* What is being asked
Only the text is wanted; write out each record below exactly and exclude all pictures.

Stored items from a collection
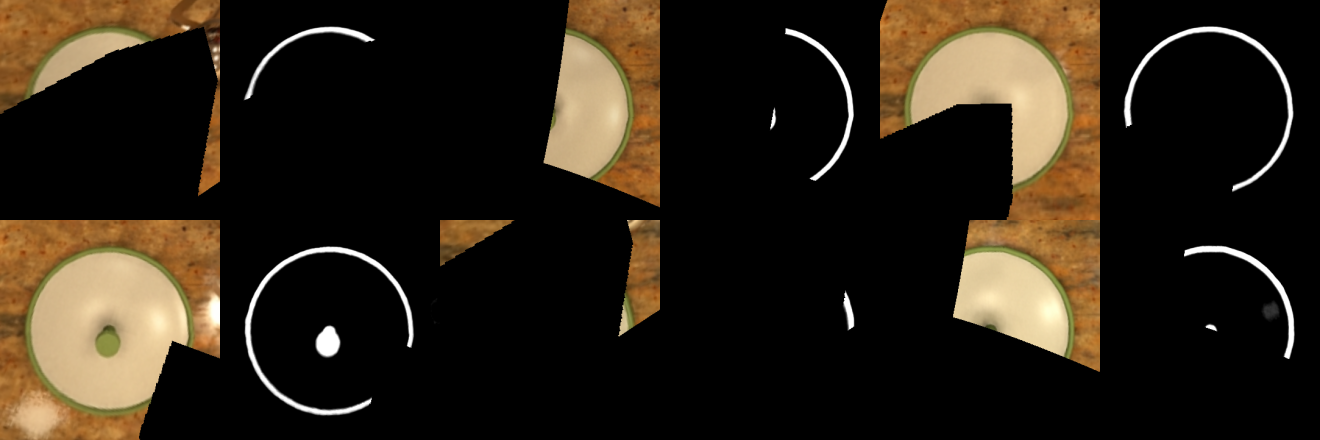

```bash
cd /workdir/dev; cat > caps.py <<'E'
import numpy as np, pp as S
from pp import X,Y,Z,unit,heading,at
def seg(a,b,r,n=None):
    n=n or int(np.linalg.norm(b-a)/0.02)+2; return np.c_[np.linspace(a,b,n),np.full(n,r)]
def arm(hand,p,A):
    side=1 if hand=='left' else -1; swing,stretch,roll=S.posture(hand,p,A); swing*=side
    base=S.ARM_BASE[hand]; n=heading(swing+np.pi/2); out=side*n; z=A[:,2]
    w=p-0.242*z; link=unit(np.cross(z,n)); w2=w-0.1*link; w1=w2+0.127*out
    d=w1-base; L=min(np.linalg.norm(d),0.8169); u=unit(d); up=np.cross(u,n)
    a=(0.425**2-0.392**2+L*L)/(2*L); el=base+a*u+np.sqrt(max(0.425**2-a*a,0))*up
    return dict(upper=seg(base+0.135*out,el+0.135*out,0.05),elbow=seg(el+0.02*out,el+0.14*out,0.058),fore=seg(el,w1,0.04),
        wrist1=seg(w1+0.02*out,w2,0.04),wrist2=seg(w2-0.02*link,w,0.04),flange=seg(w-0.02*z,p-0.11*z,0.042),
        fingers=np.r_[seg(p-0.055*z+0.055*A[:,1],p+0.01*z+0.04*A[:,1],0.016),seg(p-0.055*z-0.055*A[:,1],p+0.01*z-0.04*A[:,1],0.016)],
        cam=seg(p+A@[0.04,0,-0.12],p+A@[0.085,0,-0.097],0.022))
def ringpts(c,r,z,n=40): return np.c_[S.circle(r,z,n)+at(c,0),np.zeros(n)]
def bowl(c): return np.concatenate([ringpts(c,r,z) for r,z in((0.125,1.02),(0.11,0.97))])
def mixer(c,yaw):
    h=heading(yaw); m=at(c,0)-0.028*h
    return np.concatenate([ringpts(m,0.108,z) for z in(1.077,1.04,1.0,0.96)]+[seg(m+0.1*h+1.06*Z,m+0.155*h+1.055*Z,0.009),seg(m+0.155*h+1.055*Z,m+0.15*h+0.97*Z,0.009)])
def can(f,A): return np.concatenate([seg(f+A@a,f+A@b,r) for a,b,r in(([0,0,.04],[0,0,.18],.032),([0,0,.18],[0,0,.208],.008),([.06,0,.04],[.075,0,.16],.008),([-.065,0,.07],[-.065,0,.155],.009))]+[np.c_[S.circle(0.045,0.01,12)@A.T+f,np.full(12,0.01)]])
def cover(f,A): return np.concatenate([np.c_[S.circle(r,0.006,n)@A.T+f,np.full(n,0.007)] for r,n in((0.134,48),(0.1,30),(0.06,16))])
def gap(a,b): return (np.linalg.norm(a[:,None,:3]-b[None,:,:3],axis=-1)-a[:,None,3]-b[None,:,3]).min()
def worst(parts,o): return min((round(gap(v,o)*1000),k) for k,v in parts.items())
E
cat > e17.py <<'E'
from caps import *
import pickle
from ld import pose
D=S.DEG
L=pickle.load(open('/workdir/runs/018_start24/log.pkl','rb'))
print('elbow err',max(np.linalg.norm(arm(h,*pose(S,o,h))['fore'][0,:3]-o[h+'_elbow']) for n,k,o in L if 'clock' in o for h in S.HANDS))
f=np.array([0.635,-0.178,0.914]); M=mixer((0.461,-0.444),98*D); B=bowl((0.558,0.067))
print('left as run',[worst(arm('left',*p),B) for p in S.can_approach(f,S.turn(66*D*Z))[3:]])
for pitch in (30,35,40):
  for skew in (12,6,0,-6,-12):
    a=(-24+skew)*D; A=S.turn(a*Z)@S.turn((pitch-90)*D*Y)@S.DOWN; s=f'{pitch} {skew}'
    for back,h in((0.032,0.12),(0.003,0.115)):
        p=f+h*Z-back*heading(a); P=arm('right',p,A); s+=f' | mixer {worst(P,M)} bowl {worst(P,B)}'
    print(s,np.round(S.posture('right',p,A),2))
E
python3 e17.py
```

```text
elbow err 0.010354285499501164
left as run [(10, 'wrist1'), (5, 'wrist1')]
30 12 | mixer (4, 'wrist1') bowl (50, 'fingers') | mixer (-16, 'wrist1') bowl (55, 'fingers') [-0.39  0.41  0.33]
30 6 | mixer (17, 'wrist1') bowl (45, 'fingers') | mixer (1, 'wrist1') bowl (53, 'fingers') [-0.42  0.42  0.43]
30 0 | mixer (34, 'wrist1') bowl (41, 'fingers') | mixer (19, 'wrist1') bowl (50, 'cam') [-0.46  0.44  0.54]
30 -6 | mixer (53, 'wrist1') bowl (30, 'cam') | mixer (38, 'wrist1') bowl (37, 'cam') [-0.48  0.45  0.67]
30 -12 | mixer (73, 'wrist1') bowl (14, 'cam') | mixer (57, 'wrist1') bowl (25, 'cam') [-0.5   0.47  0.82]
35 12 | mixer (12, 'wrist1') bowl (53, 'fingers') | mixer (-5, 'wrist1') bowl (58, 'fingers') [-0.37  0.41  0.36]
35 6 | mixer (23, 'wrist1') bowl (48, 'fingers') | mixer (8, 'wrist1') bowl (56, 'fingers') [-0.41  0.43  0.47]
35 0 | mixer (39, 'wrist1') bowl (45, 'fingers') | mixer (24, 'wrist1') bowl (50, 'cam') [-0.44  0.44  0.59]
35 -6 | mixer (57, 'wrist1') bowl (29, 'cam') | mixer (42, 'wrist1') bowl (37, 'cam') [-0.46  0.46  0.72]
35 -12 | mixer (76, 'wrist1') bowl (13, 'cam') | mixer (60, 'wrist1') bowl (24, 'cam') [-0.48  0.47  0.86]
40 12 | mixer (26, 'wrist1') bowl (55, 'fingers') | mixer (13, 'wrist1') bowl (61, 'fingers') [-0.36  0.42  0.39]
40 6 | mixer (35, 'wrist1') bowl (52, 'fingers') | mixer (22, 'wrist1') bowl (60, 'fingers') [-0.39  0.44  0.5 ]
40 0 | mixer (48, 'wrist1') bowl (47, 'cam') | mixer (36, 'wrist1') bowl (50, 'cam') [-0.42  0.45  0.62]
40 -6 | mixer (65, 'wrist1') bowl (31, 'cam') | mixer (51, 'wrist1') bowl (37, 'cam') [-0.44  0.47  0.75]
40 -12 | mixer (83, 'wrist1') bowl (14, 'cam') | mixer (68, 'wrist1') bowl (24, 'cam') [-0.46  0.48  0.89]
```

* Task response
```bash
cd /workdir/dev; cat > caps.py <<'E'
import numpy as np, pp as S
from pp import X,Y,Z,unit,heading,at
def seg(a,b,r,n=None):
    n=n or int(np.linalg.norm(b-a)/0.02)+2; return np.c_[np.linspace(a,b,n),np.full(n,r)]
def arm(hand,p,A):
    side=1 if hand=='left' else -1; swing,stretch,roll=S.posture(hand,p,A); swing*=side
    base=S.ARM_BASE[hand]; n=heading(swing+np.pi/2); out=side*n; z=A[:,2]
    w=p-0.242*z; link=unit(np.cross(z,n)); w2=w-0.1*link; w1=w2+0.127*out
    d=w1-base; L=min(np.linalg.norm(d),0.8169); u=unit(d); up=np.cross(u,n)
    a=(0.425**2-0.392**2+L*L)/(2*L); el=base+a*u+np.sqrt(max(0.425**2-a*a,0))*up
    return dict(upper=seg(base+0.135*out,el+0.135*out,0.05),elbow=seg(el+0.02*out,el+0.14*out,0.058),fore=seg(el,w1,0.04),
        wrist1=seg(w1+0.02*out,w2,0.04),wrist2=seg(w2-0.02*link,w,0.04),flange=seg(w-0.02*z,p-0.11*z,0.042),
        fingers=np.r_[seg(p-0.055*z+0.055*A[:,1],p+0.01*z+0.04*A[:,1],0.016),seg(p-0.055*z-0.055*A[:,1],p+0.01*z-0.04*A[:,1],0.016)],
        cam=seg(p+A@[0.04,0,-0.12],p+A@[0.085,0,-0.097],0.022))
def ringpts(c,r,z,n=40): return np.c_[S.circle(r,z,n)+at(c,0),np.zeros(n)]
def bowl(c): return np.concatenate([ringpts(c,r,z) for r,z in((0.125,1.02),(0.11,0.97))])
def mixer(c,yaw):
    h=heading(yaw); m=at(c,0)-0.028*h
    return np.concatenate([ringpts(m,0.108,z) for z in(1.077,1.04,1.0,0.96)]+[seg(m+0.1*h+1.06*Z,m+0.155*h+1.055*Z,0.009),seg(m+0.155*h+1.055*Z,m+0.15*h+0.97*Z,0.009)])
def can(f,A): return np.concatenate([seg(f+A@a,f+A@b,r) for a,b,r in(([0,0,.04],[0,0,.18],.032),([0,0,.18],[0,0,.208],.008),([.06,0,.04],[.075,0,.16],.008),([-.065,0,.07],[-.065,0,.155],.009))]+[np.c_[S.circle(0.045,0.01,12)@A.T+f,np.full(12,0.01)]])
def cover(f,A): return np.concatenate([np.c_[S.circle(r,0.006,n)@A.T+f,np.full(n,0.007)] for r,n in((0.134,48),(0.1,30),(0.06,16))])
def gap(a,b): return (np.linalg.norm(a[:,None,:3]-b[None,:,:3],axis=-1)-a[:,None,3]-b[None,:,3]).min()
def worst(parts,o): return min((round(gap(v,o)*1000),k) for k,v in parts.items())
E
cat > e17.py <<'E'
from caps import *
import pickle
from ld import pose
D=S.DEG
L=pickle.load(open('/workdir/runs/018_start24/log.pkl','rb'))
print('elbow err',max(np.linalg.norm(arm(h,*pose(S,o,h))['fore'][0,:3]-o[h+'_elbow']) for n,k,o in L if 'clock' in o for h in S.HANDS))
f=np.array([0.635,-0.178,0.914]); M=mixer((0.461,-0.444),98*D); B=bowl((0.558,0.067))
print('left as run',[worst(arm('left',*p),B) for p in S.can_approach(f,S.turn(66*D*Z))[3:]])
for pitch in (30,35,40):
  for skew in (12,6,0,-6,-12):
    a=(-24+skew)*D; A=S.turn(a*Z)@S.turn((pitch-90)*D*Y)@S.DOWN; s=f'{pitch} {skew}'
    for back,h in((0.032,0.12),(0.003,0.115)):
        p=f+h*Z-back*heading(a); P=arm('right',p,A); s+=f' | mixer {worst(P,M)} bowl {worst(P,B)}'
    print(s,np.round(S.posture('right',p,A),2))
E
python3 e17.py
```

```text
elbow err 0.010354285499501164
left as run [(10, 'wrist1'), (5, 'wrist1')]
30 12 | mixer (4, 'wrist1') bowl (50, 'fingers') | mixer (-16, 'wrist1') bowl (55, 'fingers') [-0.39  0.41  0.33]
30 6 | mixer (17, 'wrist1') bowl (45, 'fingers') | mixer (1, 'wrist1') bowl (53, 'fingers') [-0.42  0.42  0.43]
30 0 | mixer (34, 'wrist1') bowl (41, 'fingers') | mixer (19, 'wrist1') bowl (50, 'cam') [-0.46  0.44  0.54]
30 -6 | mixer (53, 'wrist1') bowl (30, 'cam') | mixer (38, 'wrist1') bowl (37, 'cam') [-0.48  0.45  0.67]
30 -12 | mixer (73, 'wrist1') bowl (14, 'cam') | mixer (57, 'wrist1') bowl (25, 'cam') [-0.5   0.47  0.82]
35 12 | mixer (12, 'wrist1') bowl (53, 'fingers') | mixer (-5, 'wrist1') bowl (58, 'fingers') [-0.37  0.41  0.36]
35 6 | mixer (23, 'wrist1') bowl (48, 'fingers') | mixer (8, 'wrist1') bowl (56, 'fingers') [-0.41  0.43  0.47]
35 0 | mixer (39, 'wrist1') bowl (45, 'fingers') | mixer (24, 'wrist1') bowl (50, 'cam') [-0.44  0.44  0.59]
35 -6 | mixer (57, 'wrist1') bowl (29, 'cam') | mixer (42, 'wrist1') bowl (37, 'cam') [-0.46  0.46  0.72]
35 -12 | mixer (76, 'wrist1') bowl (13, 'cam') | mixer (60, 'wrist1') bowl (24, 'cam') [-0.48  0.47  0.86]
40 12 | mixer (26, 'wrist1') bowl (55, 'fingers') | mixer (13, 'wrist1') bowl (61, 'fingers') [-0.36  0.42  0.39]
40 6 | mixer (35, 'wrist1') bowl (52, 'fingers') | mixer (22, 'wrist1') bowl (60, 'fingers') [-0.39  0.44  0.5 ]
40 0 | mixer (48, 'wrist1') bowl (47, 'cam') | mixer (36, 'wrist1') bowl (50, 'cam') [-0.42  0.45  0.62]
40 -6 | mixer (65, 'wrist1') bowl (31, 'cam') | mixer (51, 'wrist1') bowl (37, 'cam') [-0.44  0.47  0.75]
40 -12 | mixer (83, 'wrist1') bowl (14, 'cam') | mixer (68, 'wrist1') bowl (24, 'cam') [-0.46  0.48  0.89]
```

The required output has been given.